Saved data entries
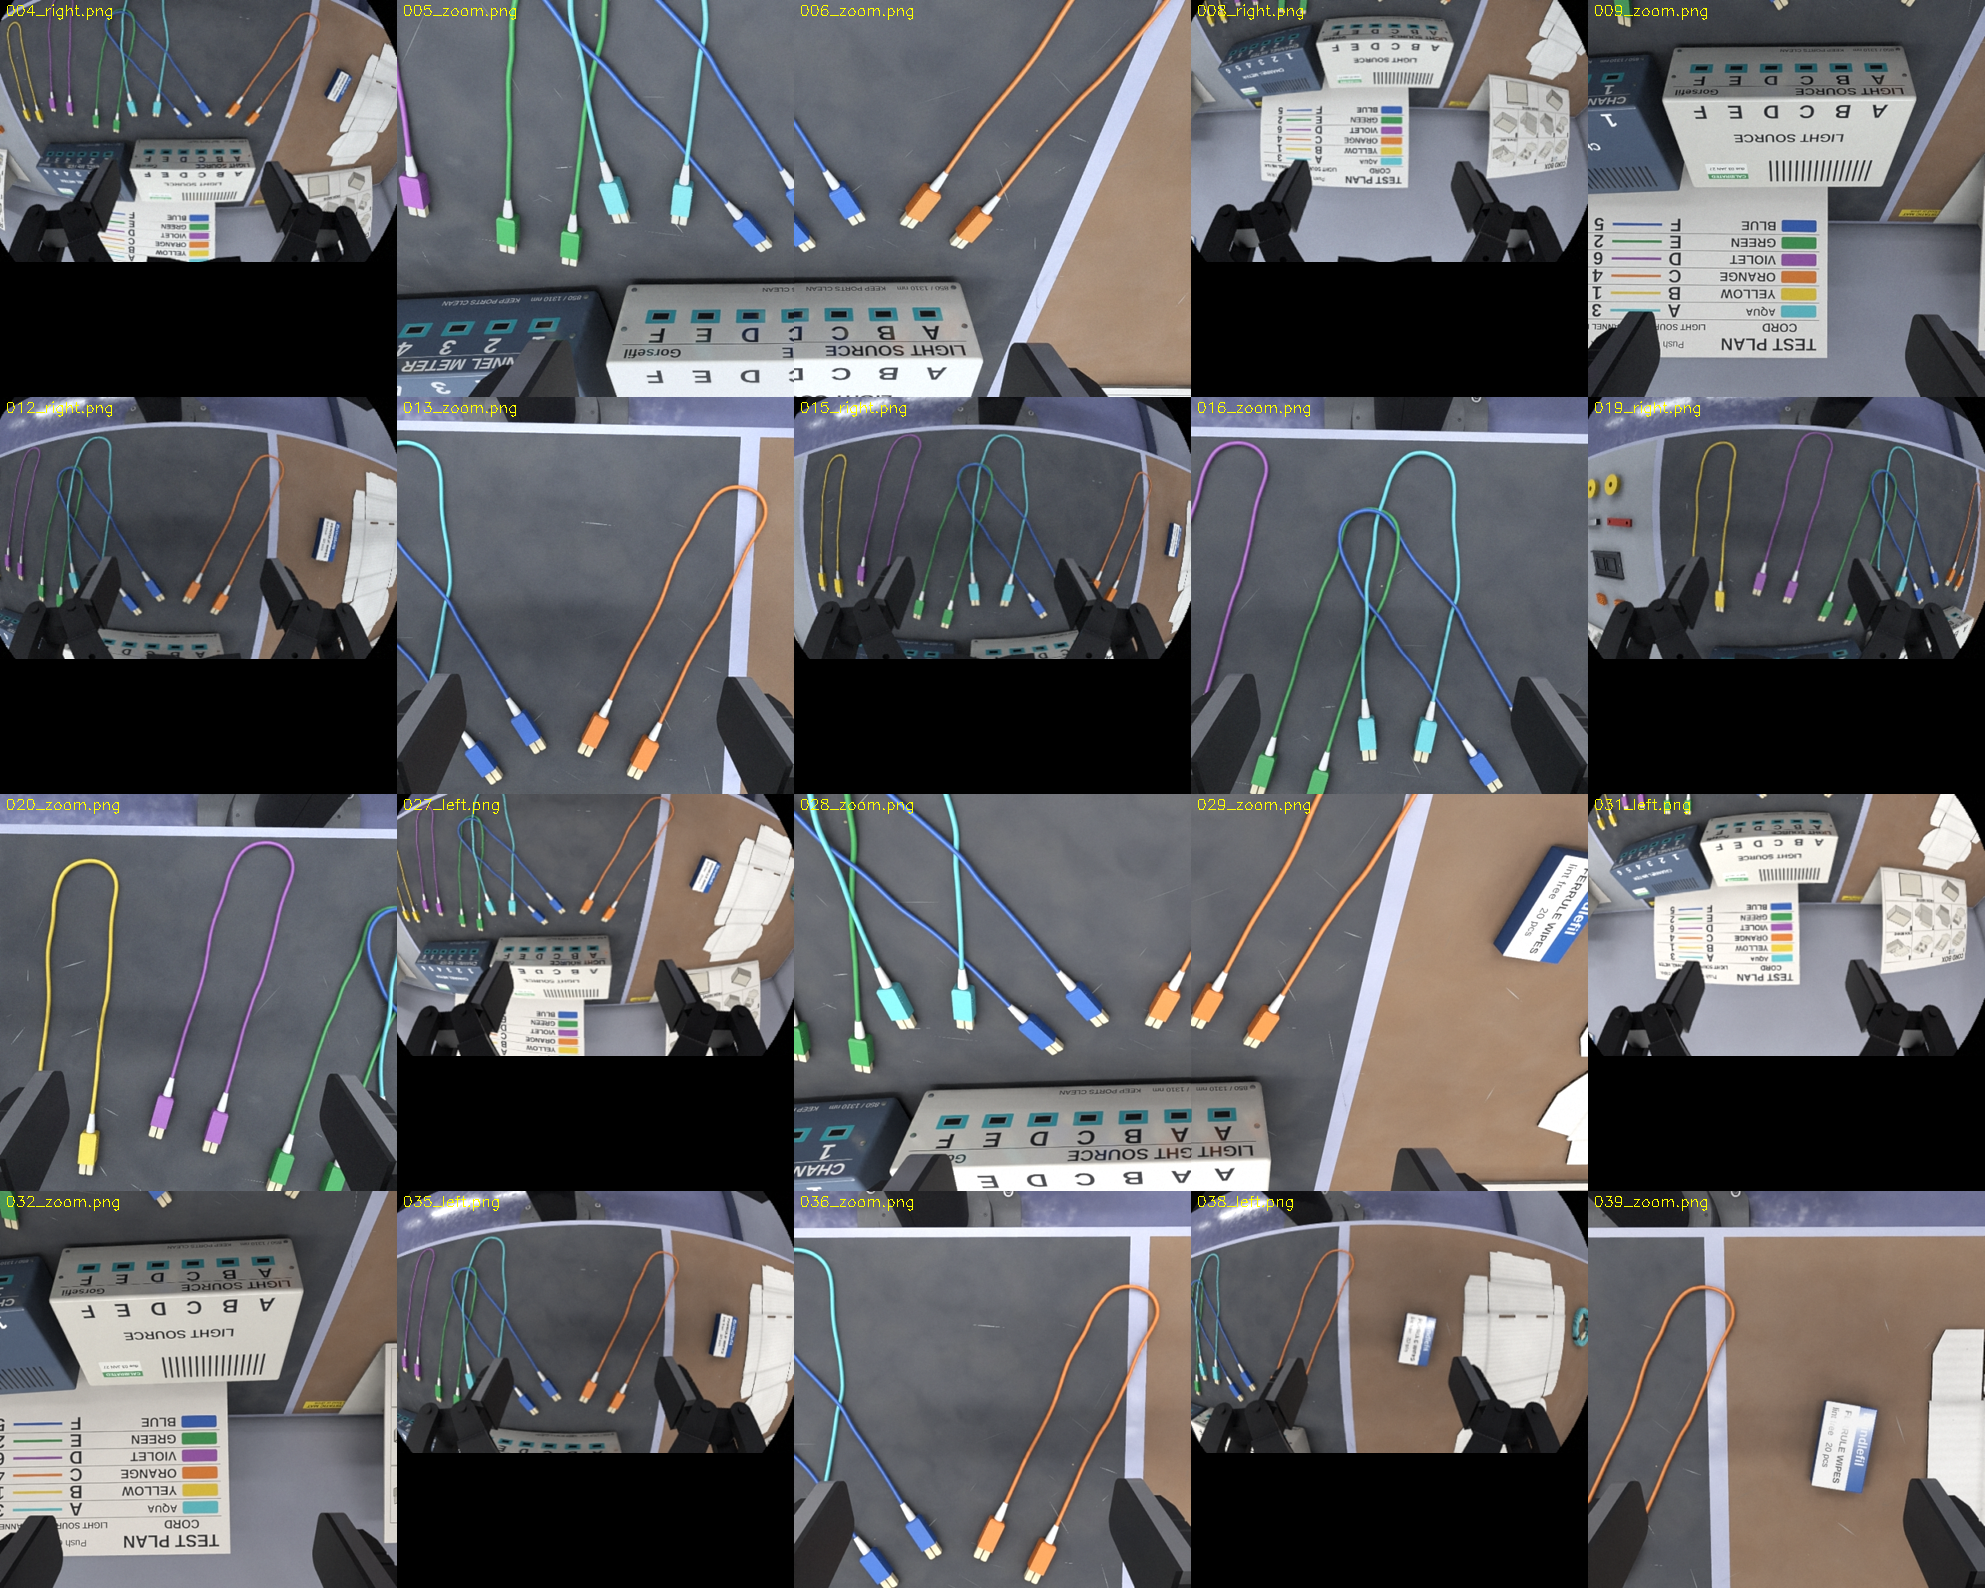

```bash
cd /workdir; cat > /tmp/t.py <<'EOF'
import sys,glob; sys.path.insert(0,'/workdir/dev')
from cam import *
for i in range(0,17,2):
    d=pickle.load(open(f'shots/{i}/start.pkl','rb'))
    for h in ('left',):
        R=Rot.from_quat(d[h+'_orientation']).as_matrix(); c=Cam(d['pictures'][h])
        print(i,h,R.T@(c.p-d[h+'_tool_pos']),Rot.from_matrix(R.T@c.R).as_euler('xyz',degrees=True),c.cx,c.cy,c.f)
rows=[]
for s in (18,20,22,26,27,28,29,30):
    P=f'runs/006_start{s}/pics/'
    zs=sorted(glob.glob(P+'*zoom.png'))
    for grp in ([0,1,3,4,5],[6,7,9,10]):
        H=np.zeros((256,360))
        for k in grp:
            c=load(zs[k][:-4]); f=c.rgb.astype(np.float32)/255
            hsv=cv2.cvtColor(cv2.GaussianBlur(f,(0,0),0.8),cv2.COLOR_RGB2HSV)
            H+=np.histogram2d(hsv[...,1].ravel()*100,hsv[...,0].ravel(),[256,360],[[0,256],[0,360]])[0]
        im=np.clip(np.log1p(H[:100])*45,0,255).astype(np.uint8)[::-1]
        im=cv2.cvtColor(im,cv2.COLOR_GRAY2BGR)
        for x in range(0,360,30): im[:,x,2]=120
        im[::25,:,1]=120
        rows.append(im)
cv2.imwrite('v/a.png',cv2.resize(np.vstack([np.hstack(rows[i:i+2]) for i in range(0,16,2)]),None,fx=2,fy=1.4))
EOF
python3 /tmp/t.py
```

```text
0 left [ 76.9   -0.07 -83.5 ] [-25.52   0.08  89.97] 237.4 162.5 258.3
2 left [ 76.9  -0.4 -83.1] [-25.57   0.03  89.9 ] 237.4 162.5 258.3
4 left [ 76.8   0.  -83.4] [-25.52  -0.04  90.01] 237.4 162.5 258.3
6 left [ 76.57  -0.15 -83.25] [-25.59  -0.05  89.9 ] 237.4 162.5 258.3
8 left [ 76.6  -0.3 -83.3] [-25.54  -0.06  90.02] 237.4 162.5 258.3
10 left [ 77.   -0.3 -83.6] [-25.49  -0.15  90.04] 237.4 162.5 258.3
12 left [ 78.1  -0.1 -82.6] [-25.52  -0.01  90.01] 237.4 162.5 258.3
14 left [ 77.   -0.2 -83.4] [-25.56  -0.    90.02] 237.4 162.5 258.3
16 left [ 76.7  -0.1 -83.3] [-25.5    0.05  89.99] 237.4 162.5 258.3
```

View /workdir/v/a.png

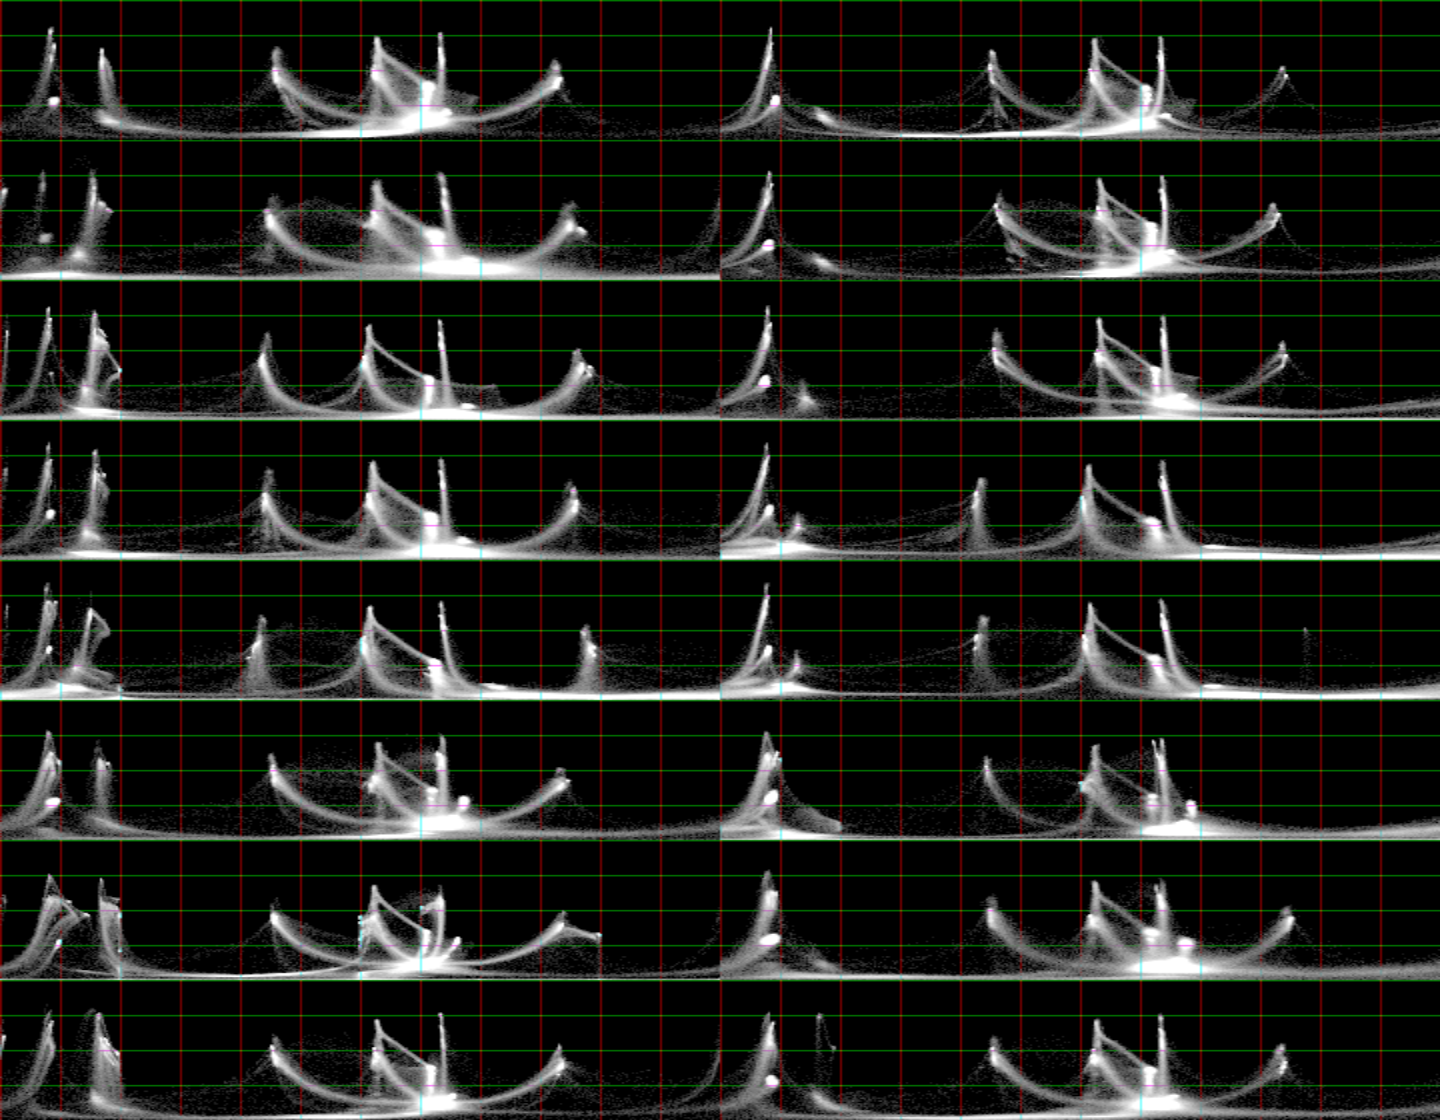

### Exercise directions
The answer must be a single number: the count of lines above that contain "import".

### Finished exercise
2